Red Wine Really Does Taste Better on Fruit Days 🍓 How I Put the Biodynamic Wine Calendar to the Test

I’ve heard it said that red wine tastes better on fruit days. First off, I can make my wine taste better? Second, what’s a fruit day? What does that even mean? Stay tuned and I’ll tell you all about it!

The biodynamic wine movement bases it’s entire operation on the lunar calendar. For vineyard practices, certain days are believed to be ideal days to water, prune, harvest, fertilize, etc. The lunar calendar doesn’t just determine when to do each vineyard practice; it’s believed that the lunar cycle affects us and our experiences of wine too. Biodynamic enthusiasts will tell you that wine will actually taste better on certain days than it does on others. This theory applies not only to biodynamic wine, but all wine. Crazy? Maybe. Maybe not!

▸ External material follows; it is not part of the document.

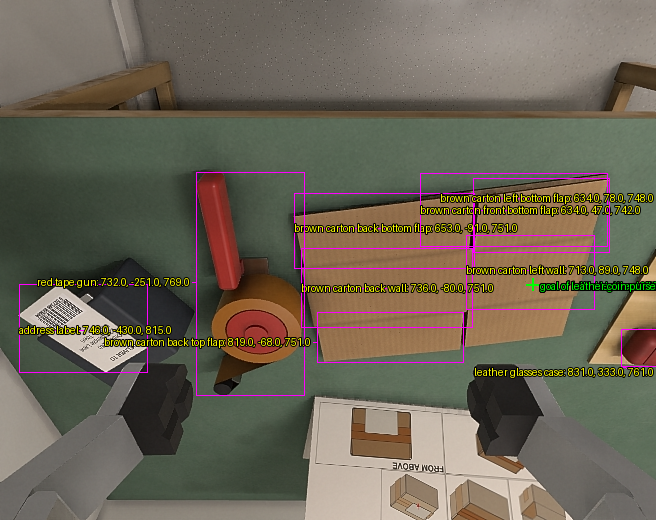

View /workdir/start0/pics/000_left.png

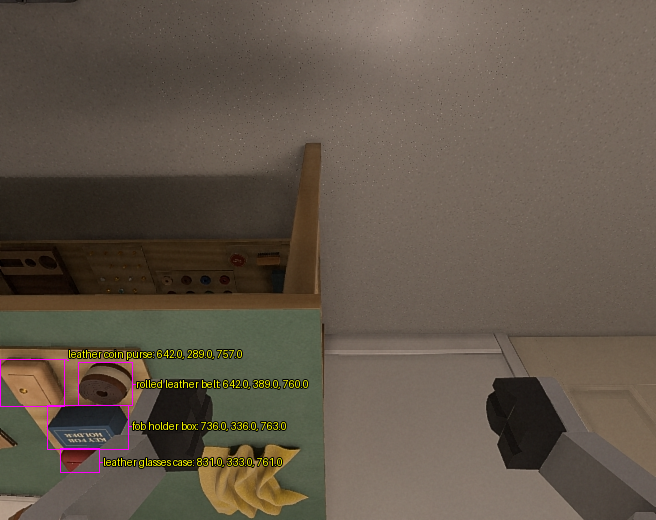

Before you go discounting this whole idea, keep in mind that growing vines is essentially farming. The Farmer’s Almanac has used the lunar calendar for farming practices for decades, and if the moon can affect weather and climate patterns for other crops, it can certainly affect a wine crop, and potentially us!

There are 4 types of days the calendar presents: fruit days, flower days, leaf days and root days. These days are determined by the lunar cycle, so sometimes an entire day will be one type, and sometimes the type will change part way through the day! For example, it could be a fruit day in the morning and change to a leaf day at 2:00pm if that’s how the moon cycle was at that time.

Okay, so you might ask how on earth (or should I say on the moon) are we supposed to know which day is which?

Thankfully there are lots of handy calendars online. Here’s a link to one I like: https://ca.rhythmofnature.net/biodynamic-calendar.

Alternatively, you can download a biodynamic calendar app (the only one in the App Store), but you have to pay in order to see ahead in the calendar, which with my planner personality, I don’t like.

Enough moon talk. Let’s get to the wine!

According to the wine tasting theory, red wine is supposed to taste best on fruit days, and white is pretty freaking great on flower days; awesome!

🍓 🌺

Apparently both red and white are supposed to be less enjoyable on leaf days and root days. Boo.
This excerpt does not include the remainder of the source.